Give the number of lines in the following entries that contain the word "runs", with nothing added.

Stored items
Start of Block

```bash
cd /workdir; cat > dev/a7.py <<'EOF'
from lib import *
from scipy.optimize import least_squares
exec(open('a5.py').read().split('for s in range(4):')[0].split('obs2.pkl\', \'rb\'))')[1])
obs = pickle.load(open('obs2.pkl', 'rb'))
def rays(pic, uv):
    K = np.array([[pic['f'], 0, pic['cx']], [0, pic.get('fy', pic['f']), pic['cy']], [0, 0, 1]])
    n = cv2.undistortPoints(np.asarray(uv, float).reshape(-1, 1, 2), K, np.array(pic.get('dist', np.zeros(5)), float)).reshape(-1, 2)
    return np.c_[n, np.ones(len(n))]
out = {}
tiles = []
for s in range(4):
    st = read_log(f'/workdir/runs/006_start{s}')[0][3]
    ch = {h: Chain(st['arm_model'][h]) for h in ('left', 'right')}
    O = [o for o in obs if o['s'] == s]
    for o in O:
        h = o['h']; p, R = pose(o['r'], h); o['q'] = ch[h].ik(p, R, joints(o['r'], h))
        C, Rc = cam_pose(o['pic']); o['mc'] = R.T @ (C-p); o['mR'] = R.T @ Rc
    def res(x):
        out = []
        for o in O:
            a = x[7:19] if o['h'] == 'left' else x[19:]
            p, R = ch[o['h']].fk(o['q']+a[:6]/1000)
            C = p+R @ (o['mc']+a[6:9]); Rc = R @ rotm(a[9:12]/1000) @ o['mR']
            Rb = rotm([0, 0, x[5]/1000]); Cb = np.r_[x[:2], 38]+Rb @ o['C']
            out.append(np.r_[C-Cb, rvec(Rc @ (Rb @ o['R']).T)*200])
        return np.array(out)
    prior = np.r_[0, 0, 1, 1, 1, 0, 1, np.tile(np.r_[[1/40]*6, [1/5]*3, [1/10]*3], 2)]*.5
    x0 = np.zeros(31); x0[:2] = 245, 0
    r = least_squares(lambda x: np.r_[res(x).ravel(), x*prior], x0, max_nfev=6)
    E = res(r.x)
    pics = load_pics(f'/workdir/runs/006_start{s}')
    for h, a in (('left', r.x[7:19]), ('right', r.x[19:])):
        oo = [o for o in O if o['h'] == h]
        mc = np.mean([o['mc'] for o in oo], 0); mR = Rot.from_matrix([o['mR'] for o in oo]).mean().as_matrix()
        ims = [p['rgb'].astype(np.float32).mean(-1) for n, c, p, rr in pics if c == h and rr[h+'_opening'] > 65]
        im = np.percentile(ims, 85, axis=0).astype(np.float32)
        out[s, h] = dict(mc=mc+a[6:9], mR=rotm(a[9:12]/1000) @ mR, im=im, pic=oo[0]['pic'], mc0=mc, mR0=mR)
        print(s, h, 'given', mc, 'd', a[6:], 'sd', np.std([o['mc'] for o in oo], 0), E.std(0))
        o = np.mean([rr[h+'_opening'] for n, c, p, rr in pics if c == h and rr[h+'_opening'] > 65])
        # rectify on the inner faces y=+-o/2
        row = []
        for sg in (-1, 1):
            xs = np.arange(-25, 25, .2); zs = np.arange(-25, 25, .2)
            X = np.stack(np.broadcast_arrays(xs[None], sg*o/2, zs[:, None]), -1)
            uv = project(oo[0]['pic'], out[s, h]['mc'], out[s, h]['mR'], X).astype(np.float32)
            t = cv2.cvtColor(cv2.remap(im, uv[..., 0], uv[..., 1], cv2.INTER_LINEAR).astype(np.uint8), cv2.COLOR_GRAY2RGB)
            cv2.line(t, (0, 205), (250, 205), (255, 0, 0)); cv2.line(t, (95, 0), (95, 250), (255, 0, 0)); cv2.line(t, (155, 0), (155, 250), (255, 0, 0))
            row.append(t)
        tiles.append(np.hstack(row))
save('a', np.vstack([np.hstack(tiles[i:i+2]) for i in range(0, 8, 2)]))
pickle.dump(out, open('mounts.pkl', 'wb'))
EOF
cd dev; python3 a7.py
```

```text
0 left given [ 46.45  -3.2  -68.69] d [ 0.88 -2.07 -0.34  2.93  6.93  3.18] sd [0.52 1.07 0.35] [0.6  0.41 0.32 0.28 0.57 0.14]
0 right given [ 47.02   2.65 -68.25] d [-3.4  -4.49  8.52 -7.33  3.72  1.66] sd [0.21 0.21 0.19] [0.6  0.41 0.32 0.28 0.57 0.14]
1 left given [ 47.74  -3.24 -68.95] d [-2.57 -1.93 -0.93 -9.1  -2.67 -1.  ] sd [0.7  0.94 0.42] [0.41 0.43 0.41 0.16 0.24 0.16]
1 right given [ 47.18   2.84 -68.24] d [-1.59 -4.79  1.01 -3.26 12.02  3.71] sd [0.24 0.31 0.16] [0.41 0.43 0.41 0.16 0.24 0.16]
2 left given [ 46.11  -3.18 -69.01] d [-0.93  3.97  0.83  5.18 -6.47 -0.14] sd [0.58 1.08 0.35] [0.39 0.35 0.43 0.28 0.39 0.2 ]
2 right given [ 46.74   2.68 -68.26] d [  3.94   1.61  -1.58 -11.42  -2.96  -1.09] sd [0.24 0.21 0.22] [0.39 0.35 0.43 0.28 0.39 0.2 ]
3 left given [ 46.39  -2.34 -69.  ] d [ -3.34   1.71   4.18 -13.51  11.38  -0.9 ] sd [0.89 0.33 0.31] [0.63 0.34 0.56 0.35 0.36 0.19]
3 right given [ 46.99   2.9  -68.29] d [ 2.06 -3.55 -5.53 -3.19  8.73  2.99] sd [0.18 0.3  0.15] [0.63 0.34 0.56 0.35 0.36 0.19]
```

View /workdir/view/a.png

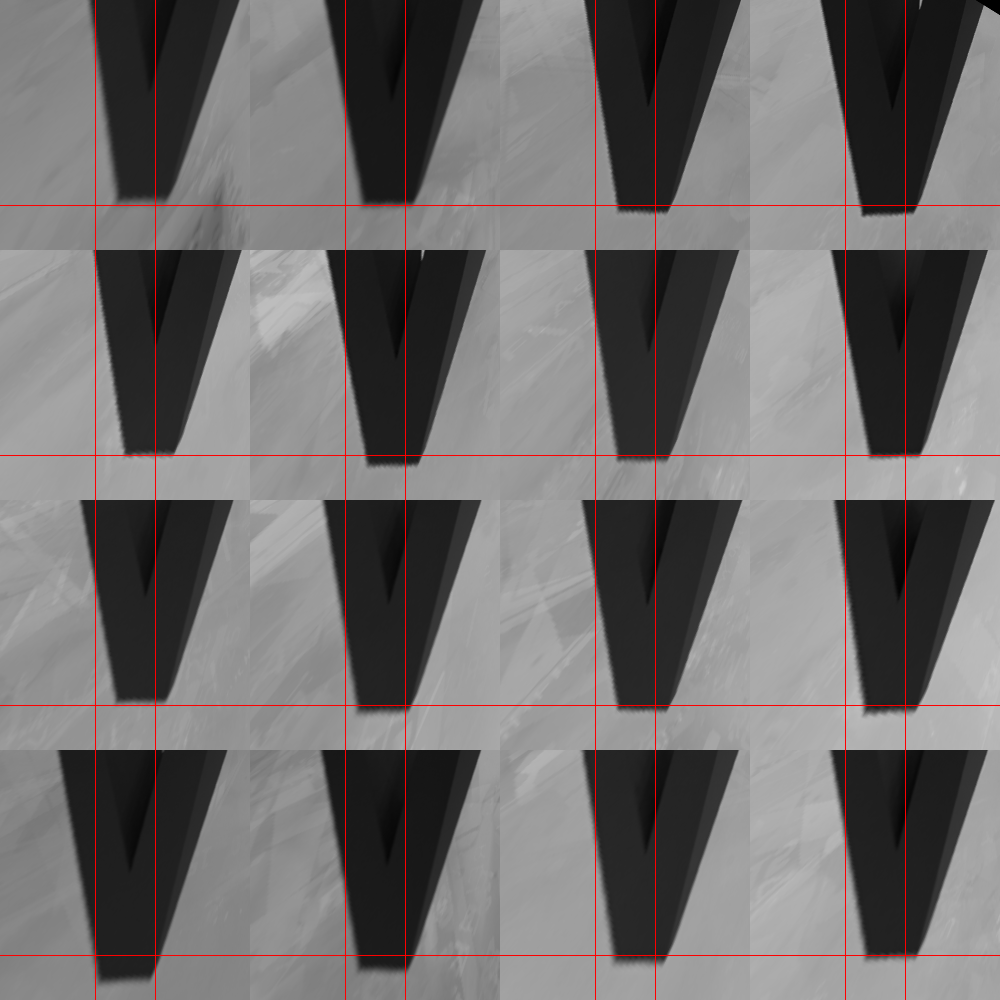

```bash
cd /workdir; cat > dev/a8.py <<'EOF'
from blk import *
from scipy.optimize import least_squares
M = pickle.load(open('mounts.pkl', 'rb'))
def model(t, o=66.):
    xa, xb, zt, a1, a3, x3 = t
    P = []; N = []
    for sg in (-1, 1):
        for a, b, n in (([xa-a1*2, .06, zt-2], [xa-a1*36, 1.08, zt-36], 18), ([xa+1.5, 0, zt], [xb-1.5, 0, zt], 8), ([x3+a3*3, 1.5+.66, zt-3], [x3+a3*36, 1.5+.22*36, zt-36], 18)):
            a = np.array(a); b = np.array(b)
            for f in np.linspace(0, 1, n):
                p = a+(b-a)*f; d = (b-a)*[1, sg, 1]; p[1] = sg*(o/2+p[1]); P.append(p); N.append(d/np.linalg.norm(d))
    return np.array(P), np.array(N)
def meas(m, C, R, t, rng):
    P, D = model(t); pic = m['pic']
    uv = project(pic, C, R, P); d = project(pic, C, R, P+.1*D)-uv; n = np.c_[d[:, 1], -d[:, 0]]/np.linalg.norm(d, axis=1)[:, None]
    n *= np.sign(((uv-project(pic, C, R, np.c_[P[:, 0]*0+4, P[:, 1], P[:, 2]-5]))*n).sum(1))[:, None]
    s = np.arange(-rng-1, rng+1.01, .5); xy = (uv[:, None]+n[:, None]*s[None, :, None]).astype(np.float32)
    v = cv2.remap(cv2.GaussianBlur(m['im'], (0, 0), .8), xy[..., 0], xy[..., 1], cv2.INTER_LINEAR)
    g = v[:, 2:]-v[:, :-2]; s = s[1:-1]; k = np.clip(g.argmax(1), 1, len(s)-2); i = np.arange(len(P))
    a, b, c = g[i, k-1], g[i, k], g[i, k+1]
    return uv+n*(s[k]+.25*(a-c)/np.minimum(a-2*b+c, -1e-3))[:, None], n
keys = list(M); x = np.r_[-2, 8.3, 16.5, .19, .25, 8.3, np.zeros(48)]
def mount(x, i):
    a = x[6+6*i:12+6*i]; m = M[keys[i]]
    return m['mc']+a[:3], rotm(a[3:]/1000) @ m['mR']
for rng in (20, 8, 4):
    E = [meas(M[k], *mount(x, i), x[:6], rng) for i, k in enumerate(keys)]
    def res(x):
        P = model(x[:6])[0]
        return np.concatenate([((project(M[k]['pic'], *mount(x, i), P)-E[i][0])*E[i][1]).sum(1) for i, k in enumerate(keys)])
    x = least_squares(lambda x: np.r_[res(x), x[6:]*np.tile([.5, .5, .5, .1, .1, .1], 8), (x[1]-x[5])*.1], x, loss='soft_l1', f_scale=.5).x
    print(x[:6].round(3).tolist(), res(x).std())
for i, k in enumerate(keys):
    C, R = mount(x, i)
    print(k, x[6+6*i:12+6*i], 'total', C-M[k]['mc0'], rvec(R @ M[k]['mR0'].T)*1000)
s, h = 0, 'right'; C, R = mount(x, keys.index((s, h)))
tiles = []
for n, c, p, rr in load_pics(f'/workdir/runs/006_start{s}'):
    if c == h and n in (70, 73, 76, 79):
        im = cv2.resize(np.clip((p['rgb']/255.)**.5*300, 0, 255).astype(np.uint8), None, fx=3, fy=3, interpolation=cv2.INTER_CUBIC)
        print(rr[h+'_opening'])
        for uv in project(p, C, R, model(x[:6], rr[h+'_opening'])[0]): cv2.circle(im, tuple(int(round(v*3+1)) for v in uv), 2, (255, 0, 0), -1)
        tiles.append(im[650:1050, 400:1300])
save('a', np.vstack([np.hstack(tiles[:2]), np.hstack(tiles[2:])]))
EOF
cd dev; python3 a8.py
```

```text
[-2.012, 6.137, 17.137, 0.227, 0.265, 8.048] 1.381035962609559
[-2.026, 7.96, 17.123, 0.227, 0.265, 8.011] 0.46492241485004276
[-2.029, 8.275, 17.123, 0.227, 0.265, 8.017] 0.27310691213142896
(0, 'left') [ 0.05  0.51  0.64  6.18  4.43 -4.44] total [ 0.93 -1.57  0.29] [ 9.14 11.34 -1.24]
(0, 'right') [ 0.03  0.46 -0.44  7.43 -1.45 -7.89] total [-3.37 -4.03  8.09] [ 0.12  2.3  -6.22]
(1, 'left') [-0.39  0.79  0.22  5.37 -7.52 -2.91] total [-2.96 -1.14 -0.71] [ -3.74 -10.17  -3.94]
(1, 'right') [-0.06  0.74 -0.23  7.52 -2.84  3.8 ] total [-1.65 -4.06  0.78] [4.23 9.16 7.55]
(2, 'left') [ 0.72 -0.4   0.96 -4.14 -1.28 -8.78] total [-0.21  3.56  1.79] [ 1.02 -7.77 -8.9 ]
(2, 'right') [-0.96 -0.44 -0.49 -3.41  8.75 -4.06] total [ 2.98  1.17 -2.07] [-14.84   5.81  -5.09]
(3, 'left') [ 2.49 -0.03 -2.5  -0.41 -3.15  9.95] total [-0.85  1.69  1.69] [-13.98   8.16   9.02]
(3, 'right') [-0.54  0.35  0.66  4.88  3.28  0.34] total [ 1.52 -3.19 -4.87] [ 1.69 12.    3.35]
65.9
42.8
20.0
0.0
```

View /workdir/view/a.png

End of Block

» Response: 3